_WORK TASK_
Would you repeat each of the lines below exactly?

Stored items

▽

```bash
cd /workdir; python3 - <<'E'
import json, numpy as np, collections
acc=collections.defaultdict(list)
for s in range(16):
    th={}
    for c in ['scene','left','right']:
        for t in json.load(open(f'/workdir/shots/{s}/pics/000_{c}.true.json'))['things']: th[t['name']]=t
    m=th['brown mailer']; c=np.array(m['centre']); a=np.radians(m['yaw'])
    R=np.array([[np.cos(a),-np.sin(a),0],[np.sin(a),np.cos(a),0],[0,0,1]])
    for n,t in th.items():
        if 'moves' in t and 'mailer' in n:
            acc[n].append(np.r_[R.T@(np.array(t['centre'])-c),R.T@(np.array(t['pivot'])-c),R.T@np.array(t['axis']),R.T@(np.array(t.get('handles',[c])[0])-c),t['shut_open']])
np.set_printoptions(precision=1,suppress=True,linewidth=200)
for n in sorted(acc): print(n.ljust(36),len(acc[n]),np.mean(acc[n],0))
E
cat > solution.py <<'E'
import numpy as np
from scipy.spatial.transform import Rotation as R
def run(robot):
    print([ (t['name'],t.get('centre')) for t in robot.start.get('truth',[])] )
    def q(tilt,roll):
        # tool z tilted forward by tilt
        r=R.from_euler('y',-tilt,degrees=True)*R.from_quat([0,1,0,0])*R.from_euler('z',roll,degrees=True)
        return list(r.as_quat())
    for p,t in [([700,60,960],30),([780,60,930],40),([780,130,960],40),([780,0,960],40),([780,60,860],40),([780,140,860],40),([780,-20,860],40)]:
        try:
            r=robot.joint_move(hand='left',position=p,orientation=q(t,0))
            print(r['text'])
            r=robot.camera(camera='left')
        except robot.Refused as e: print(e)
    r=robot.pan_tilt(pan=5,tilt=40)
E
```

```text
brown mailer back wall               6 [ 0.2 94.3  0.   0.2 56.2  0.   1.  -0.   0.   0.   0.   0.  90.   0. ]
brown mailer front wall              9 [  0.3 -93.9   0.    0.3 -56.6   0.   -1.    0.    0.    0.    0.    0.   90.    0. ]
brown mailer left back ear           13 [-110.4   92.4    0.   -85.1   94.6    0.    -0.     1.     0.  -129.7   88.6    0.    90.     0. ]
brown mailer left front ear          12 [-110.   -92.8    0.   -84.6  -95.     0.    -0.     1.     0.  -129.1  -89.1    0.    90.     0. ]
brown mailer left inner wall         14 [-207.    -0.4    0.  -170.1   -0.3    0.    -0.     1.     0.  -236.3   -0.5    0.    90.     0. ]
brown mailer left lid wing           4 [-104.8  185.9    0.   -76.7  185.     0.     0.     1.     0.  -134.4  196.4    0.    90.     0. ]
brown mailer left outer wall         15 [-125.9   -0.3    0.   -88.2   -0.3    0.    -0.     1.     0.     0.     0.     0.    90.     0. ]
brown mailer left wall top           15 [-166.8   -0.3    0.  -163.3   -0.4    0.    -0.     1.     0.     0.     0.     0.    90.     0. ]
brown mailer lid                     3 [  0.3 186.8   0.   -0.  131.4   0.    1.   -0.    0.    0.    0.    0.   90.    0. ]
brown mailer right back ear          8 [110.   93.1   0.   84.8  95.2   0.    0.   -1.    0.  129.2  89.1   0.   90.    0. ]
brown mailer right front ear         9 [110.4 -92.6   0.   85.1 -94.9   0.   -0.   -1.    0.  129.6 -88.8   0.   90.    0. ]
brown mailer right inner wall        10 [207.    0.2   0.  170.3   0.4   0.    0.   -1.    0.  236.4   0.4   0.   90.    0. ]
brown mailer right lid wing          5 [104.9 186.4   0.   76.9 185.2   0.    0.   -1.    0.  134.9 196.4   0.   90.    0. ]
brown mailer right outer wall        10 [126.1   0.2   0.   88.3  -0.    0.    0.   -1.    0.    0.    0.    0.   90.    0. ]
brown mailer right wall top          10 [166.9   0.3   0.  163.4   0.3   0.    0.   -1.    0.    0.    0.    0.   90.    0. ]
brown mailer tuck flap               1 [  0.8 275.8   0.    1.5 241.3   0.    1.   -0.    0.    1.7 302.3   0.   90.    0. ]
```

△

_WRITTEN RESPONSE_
```bash
cd /workdir; python3 - <<'E'
import json, numpy as np, collections
acc=collections.defaultdict(list)
for s in range(16):
    th={}
    for c in ['scene','left','right']:
        for t in json.load(open(f'/workdir/shots/{s}/pics/000_{c}.true.json'))['things']: th[t['name']]=t
    m=th['brown mailer']; c=np.array(m['centre']); a=np.radians(m['yaw'])
    R=np.array([[np.cos(a),-np.sin(a),0],[np.sin(a),np.cos(a),0],[0,0,1]])
    for n,t in th.items():
        if 'moves' in t and 'mailer' in n:
            acc[n].append(np.r_[R.T@(np.array(t['centre'])-c),R.T@(np.array(t['pivot'])-c),R.T@np.array(t['axis']),R.T@(np.array(t.get('handles',[c])[0])-c),t['shut_open']])
np.set_printoptions(precision=1,suppress=True,linewidth=200)
for n in sorted(acc): print(n.ljust(36),len(acc[n]),np.mean(acc[n],0))
E
cat > solution.py <<'E'
import numpy as np
from scipy.spatial.transform import Rotation as R
def run(robot):
    print([ (t['name'],t.get('centre')) for t in robot.start.get('truth',[])] )
    def q(tilt,roll):
        # tool z tilted forward by tilt
        r=R.from_euler('y',-tilt,degrees=True)*R.from_quat([0,1,0,0])*R.from_euler('z',roll,degrees=True)
        return list(r.as_quat())
    for p,t in [([700,60,960],30),([780,60,930],40),([780,130,960],40),([780,0,960],40),([780,60,860],40),([780,140,860],40),([780,-20,860],40)]:
        try:
            r=robot.joint_move(hand='left',position=p,orientation=q(t,0))
            print(r['text'])
            r=robot.camera(camera='left')
        except robot.Refused as e: print(e)
    r=robot.pan_tilt(pan=5,tilt=40)
E
```

```text
brown mailer back wall               6 [ 0.2 94.3  0.   0.2 56.2  0.   1.  -0.   0.   0.   0.   0.  90.   0. ]
brown mailer front wall              9 [  0.3 -93.9   0.    0.3 -56.6   0.   -1.    0.    0.    0.    0.    0.   90.    0. ]
brown mailer left back ear           13 [-110.4   92.4    0.   -85.1   94.6    0.    -0.     1.     0.  -129.7   88.6    0.    90.     0. ]
brown mailer left front ear          12 [-110.   -92.8    0.   -84.6  -95.     0.    -0.     1.     0.  -129.1  -89.1    0.    90.     0. ]
brown mailer left inner wall         14 [-207.    -0.4    0.  -170.1   -0.3    0.    -0.     1.     0.  -236.3   -0.5    0.    90.     0. ]
brown mailer left lid wing           4 [-104.8  185.9    0.   -76.7  185.     0.     0.     1.     0.  -134.4  196.4    0.    90.     0. ]
brown mailer left outer wall         15 [-125.9   -0.3    0.   -88.2   -0.3    0.    -0.     1.     0.     0.     0.     0.    90.     0. ]
brown mailer left wall top           15 [-166.8   -0.3    0.  -163.3   -0.4    0.    -0.     1.     0.     0.     0.     0.    90.     0. ]
brown mailer lid                     3 [  0.3 186.8   0.   -0.  131.4   0.    1.   -0.    0.    0.    0.    0.   90.    0. ]
brown mailer right back ear          8 [110.   93.1   0.   84.8  95.2   0.    0.   -1.    0.  129.2  89.1   0.   90.    0. ]
brown mailer right front ear         9 [110.4 -92.6   0.   85.1 -94.9   0.   -0.   -1.    0.  129.6 -88.8   0.   90.    0. ]
brown mailer right inner wall        10 [207.    0.2   0.  170.3   0.4   0.    0.   -1.    0.  236.4   0.4   0.   90.    0. ]
brown mailer right lid wing          5 [104.9 186.4   0.   76.9 185.2   0.    0.   -1.    0.  134.9 196.4   0.   90.    0. ]
brown mailer right outer wall        10 [126.1   0.2   0.   88.3  -0.    0.    0.   -1.    0.    0.    0.    0.   90.    0. ]
brown mailer right wall top          10 [166.9   0.3   0.  163.4   0.3   0.    0.   -1.    0.    0.    0.    0.   90.    0. ]
brown mailer tuck flap               1 [  0.8 275.8   0.    1.5 241.3   0.    1.   -0.    0.    1.7 302.3   0.   90.    0. ]
```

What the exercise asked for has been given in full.